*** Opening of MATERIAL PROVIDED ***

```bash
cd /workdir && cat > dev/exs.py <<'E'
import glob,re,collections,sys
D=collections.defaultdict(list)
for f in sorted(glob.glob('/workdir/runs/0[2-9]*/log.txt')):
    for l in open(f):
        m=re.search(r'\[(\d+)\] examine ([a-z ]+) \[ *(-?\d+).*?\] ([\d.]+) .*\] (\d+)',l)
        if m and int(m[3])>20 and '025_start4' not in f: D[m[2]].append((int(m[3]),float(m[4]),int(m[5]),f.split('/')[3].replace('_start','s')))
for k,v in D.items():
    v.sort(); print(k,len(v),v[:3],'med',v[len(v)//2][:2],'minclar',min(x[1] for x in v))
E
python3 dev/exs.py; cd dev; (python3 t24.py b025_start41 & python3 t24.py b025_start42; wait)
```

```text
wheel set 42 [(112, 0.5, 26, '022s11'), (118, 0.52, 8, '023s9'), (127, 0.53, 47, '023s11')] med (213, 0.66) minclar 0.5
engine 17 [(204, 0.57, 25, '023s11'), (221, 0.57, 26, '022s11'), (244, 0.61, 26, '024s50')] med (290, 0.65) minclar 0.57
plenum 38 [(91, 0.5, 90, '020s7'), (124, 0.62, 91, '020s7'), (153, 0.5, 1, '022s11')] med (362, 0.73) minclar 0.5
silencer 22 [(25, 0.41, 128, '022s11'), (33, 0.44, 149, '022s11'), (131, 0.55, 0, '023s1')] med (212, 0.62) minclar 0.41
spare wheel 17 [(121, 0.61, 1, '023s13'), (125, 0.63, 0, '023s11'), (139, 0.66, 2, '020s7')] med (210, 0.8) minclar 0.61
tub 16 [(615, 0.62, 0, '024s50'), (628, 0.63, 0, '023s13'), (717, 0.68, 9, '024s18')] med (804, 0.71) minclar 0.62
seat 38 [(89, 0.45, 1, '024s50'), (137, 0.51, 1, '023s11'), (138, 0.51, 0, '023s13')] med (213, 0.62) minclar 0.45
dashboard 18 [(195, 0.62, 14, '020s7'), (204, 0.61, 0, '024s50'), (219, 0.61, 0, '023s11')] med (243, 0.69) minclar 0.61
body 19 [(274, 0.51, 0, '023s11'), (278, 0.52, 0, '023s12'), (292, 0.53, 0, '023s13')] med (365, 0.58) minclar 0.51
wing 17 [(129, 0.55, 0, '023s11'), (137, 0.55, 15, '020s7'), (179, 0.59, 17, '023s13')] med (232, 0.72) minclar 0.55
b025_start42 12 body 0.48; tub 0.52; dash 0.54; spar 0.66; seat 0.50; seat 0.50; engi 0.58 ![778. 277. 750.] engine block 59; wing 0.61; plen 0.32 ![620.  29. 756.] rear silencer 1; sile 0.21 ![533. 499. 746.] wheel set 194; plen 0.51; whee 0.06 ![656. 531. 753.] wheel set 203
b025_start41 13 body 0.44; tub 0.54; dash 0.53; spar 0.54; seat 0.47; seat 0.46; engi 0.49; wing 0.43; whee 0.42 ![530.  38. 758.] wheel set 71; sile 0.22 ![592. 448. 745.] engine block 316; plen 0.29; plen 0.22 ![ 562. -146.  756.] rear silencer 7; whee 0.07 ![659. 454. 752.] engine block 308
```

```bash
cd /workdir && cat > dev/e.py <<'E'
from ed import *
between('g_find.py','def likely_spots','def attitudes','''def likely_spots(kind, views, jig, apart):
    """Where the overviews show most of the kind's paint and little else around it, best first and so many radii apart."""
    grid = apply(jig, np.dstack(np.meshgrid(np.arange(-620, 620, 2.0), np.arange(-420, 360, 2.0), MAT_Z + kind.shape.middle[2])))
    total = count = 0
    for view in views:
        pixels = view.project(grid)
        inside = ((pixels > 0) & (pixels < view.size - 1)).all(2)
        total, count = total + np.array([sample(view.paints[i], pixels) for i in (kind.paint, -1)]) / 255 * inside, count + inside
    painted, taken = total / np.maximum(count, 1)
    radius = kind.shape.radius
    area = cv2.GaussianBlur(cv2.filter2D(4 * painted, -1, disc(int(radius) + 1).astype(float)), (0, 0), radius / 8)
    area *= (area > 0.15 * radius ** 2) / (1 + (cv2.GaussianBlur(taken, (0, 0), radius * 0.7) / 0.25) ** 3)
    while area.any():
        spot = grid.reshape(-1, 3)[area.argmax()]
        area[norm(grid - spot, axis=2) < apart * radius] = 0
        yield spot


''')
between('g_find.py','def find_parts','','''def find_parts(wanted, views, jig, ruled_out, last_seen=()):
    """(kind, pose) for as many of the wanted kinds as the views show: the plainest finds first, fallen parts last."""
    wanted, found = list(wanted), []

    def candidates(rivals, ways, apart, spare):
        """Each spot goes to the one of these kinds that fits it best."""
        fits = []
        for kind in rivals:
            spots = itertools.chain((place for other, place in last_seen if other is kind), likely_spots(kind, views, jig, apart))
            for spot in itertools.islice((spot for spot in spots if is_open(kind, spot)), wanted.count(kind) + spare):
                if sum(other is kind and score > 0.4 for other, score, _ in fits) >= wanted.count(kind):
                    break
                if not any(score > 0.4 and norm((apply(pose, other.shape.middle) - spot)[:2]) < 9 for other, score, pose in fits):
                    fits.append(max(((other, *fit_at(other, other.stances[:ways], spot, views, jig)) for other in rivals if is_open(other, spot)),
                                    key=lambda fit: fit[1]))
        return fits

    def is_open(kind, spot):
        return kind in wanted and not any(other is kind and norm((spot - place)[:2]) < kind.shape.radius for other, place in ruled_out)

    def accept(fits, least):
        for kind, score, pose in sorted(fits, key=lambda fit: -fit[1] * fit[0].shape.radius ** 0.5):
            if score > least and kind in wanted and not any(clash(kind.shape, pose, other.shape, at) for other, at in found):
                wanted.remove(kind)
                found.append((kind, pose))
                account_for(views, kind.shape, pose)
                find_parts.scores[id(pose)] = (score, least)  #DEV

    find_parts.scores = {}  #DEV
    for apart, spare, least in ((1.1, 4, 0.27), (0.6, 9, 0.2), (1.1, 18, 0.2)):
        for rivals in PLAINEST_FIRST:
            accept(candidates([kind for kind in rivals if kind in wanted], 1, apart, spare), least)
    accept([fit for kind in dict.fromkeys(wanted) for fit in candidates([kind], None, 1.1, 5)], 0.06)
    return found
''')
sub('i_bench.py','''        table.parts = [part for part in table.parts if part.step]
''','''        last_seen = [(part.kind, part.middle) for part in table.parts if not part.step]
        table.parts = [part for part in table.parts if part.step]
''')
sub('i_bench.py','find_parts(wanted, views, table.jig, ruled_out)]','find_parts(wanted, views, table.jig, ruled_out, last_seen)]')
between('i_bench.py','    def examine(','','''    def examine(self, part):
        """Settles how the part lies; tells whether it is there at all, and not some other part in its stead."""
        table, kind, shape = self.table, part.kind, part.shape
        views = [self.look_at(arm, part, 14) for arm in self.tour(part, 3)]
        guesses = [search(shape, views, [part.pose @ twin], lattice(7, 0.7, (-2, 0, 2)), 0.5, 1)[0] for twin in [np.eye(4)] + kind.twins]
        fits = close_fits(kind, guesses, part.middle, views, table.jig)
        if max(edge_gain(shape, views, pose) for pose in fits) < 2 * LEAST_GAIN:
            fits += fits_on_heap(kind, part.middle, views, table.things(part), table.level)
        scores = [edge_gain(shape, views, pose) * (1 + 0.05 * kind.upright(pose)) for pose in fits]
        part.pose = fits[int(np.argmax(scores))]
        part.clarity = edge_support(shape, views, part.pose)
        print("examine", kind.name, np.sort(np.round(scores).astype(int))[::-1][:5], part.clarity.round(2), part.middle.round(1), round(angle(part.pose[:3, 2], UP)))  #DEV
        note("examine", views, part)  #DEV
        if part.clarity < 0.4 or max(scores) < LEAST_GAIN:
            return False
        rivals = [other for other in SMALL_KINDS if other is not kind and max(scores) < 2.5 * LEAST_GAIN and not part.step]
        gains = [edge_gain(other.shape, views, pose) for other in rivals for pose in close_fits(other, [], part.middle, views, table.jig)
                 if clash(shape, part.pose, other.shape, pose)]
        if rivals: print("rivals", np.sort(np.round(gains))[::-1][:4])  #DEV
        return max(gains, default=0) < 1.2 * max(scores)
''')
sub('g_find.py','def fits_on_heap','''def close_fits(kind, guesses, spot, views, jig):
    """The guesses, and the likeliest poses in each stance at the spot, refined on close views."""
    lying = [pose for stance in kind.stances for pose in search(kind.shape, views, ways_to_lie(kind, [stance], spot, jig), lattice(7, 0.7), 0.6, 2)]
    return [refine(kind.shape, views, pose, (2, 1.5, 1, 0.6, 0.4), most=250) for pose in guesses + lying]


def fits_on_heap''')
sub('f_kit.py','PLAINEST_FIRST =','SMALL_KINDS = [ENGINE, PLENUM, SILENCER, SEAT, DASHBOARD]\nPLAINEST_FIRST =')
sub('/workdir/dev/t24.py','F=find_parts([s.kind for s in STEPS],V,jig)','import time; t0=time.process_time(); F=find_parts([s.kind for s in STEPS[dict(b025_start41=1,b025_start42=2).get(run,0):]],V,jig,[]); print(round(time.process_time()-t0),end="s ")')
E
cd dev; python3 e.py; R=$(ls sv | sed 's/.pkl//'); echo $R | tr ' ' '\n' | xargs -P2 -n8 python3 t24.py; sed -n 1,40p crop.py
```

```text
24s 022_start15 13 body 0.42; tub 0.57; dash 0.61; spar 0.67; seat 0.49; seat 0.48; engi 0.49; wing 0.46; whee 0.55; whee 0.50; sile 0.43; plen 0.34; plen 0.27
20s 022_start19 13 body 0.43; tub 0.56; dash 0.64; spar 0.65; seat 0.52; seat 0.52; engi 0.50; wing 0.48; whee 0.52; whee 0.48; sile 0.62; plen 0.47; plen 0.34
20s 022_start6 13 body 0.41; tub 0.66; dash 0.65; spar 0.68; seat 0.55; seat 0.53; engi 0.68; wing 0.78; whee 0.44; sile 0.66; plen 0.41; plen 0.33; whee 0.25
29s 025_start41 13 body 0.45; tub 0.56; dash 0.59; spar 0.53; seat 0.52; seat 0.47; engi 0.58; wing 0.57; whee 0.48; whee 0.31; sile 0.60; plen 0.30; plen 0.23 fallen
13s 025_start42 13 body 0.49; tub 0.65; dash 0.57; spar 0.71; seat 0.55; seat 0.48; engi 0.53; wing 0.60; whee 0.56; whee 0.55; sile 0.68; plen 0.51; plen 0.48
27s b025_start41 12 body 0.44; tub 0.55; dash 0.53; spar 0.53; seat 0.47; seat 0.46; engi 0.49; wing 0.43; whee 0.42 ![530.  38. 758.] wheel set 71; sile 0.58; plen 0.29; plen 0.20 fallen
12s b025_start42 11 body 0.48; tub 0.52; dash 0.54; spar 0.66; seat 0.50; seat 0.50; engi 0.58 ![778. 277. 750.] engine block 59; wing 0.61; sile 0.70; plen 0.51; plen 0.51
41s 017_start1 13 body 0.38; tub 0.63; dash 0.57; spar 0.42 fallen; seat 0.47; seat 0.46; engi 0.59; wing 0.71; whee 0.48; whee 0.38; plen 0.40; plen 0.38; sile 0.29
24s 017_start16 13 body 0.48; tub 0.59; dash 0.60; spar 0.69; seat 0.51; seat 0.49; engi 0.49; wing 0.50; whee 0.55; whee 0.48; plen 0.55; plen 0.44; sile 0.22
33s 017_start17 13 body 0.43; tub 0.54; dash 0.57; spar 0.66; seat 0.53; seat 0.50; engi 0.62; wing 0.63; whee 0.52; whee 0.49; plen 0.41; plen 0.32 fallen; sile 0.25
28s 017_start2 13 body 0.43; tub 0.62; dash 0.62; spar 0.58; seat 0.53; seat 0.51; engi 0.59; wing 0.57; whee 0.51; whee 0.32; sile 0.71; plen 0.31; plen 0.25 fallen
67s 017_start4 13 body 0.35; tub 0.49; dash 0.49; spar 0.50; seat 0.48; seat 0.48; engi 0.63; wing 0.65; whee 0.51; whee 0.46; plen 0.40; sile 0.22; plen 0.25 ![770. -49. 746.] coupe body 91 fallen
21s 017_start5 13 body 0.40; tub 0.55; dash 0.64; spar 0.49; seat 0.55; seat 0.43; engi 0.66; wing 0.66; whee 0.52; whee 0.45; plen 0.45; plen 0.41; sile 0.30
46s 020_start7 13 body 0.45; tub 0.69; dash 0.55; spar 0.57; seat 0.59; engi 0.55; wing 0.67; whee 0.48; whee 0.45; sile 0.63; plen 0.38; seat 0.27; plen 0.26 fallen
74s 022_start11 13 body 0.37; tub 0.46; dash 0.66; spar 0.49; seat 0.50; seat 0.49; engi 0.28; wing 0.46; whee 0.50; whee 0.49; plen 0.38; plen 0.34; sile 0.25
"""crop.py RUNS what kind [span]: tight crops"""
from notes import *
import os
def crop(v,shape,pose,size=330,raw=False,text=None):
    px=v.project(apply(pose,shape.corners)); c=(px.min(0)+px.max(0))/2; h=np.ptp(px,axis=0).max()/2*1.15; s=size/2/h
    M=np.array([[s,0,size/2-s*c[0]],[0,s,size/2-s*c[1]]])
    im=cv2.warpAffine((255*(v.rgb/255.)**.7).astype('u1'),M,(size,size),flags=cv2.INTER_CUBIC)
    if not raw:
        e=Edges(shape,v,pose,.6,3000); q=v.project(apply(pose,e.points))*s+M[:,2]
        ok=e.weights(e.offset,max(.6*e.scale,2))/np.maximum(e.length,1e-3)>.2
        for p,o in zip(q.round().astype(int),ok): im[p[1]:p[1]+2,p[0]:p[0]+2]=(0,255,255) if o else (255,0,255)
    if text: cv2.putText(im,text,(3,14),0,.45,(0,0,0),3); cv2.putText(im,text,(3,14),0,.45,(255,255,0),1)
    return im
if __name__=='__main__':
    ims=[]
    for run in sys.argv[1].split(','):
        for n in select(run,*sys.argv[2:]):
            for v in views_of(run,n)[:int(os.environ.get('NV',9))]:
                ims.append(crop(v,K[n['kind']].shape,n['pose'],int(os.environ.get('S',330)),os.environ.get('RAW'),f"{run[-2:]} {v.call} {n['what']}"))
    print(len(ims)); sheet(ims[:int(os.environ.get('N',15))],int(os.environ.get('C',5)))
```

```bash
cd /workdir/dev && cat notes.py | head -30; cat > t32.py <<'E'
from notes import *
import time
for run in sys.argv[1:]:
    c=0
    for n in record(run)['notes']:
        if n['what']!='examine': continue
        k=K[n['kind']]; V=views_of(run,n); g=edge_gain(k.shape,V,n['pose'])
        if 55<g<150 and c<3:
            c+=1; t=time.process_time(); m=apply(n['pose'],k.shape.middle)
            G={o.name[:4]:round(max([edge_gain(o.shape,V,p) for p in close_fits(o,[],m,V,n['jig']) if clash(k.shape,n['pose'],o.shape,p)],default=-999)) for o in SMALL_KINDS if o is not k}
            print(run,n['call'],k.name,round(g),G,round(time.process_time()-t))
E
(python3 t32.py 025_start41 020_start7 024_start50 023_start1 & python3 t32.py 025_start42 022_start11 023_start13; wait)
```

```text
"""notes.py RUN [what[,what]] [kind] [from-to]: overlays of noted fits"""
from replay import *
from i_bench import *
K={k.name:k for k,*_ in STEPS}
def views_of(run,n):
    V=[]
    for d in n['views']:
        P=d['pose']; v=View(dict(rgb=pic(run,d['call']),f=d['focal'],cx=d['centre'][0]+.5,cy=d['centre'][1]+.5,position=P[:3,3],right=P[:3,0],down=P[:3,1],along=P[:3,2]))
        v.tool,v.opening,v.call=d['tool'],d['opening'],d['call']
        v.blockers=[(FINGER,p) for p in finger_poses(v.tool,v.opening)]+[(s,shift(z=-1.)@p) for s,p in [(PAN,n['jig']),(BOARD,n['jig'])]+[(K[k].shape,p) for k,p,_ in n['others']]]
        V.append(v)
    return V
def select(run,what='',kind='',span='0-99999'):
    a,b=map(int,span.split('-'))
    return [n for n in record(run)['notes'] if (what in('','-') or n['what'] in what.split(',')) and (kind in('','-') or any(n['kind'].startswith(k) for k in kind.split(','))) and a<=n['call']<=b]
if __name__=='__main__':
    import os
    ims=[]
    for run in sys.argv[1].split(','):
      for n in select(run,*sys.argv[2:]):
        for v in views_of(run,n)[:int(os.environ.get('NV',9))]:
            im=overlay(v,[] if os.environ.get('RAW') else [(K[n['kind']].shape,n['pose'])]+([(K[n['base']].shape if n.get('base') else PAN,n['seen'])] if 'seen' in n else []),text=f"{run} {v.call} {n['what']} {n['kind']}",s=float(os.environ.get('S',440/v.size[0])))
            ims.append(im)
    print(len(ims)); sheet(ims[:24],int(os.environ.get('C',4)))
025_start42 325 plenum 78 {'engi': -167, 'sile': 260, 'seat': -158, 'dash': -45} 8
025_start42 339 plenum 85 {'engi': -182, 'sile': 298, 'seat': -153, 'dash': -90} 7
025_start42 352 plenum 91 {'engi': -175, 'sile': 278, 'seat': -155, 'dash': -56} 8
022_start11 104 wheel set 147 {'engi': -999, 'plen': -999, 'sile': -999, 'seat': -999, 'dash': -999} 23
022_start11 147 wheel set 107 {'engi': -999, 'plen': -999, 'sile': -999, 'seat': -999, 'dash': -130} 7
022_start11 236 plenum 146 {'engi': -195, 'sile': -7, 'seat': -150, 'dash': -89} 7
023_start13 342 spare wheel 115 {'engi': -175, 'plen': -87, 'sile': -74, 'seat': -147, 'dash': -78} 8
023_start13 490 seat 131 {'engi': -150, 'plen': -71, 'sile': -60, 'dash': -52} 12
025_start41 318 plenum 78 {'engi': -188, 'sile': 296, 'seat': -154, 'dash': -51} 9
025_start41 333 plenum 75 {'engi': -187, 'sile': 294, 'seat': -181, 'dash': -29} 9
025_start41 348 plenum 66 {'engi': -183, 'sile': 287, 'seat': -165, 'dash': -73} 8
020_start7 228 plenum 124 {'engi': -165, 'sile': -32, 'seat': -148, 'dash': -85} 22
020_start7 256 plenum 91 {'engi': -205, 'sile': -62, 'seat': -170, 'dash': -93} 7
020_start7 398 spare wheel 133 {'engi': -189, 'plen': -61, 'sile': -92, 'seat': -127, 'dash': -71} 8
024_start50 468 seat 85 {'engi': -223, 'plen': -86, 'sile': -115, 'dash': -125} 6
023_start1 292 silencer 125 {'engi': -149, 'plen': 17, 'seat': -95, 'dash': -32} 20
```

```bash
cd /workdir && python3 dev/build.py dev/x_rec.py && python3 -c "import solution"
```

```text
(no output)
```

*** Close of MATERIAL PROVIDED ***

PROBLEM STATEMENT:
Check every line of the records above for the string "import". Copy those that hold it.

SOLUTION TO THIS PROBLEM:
import glob,re,collections,sys
from ed import *
sub('/workdir/dev/t24.py','F=find_parts([s.kind for s in STEPS],V,jig)','import time; t0=time.process_time(); F=find_parts([s.kind for s in STEPS[dict(b025_start41=1,b025_start42=2).get(run,0):]],V,jig,[]); print(round(time.process_time()-t0),end="s ")')
from notes import *
import os
from notes import *
import time
from replay import *
from i_bench import *
    import os
cd /workdir && python3 dev/build.py dev/x_rec.py && python3 -c "import solution"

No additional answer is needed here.